Si
tuviéramos que definir la historia del CAB Obradoiro, continente de
tramas, falsedades documentales y un largo proceso judicial, lo
haríamos a partir de la resistencia contracultural. El romper contra lo
establecido. Una lucha adolescente con final feliz en la que sólo unos
pocos creyeron en sus posibilidades. Una historia en la que muchos
confiaban en que, retardando el proceso, provocarían deserciones.
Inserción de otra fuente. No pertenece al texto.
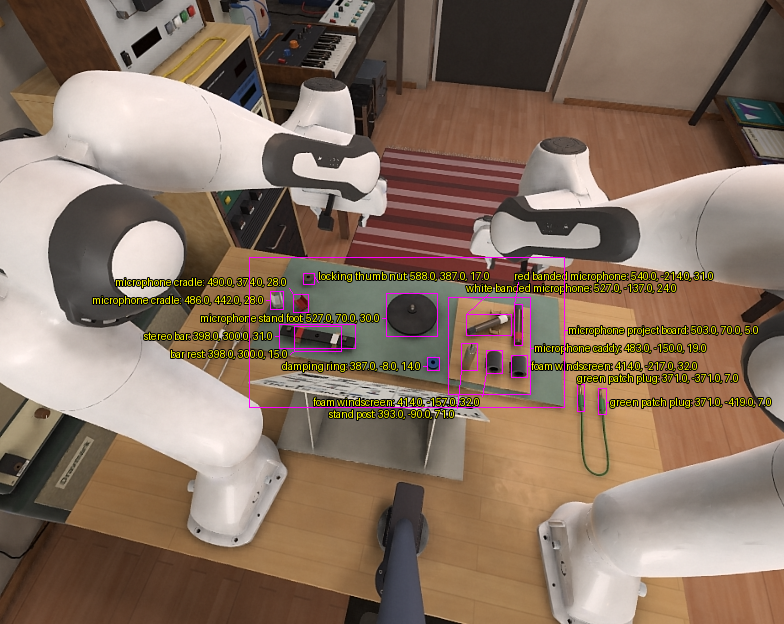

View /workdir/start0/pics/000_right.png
Dos
personas, José Ramón Mato y José Ángel Docobo, frente a los que regulan
e intervienen en el stablishment baloncestístico nacional, y que ven,
dieciocho años después, cómo llegan al final del camino para comenzar
otro nuevo: creación y asentamiento de un club a partir de la nada. Con
intervenciones de las cuentas, con quiebras y fracasos deportivos que
acabaron con el club en Primera Nacional.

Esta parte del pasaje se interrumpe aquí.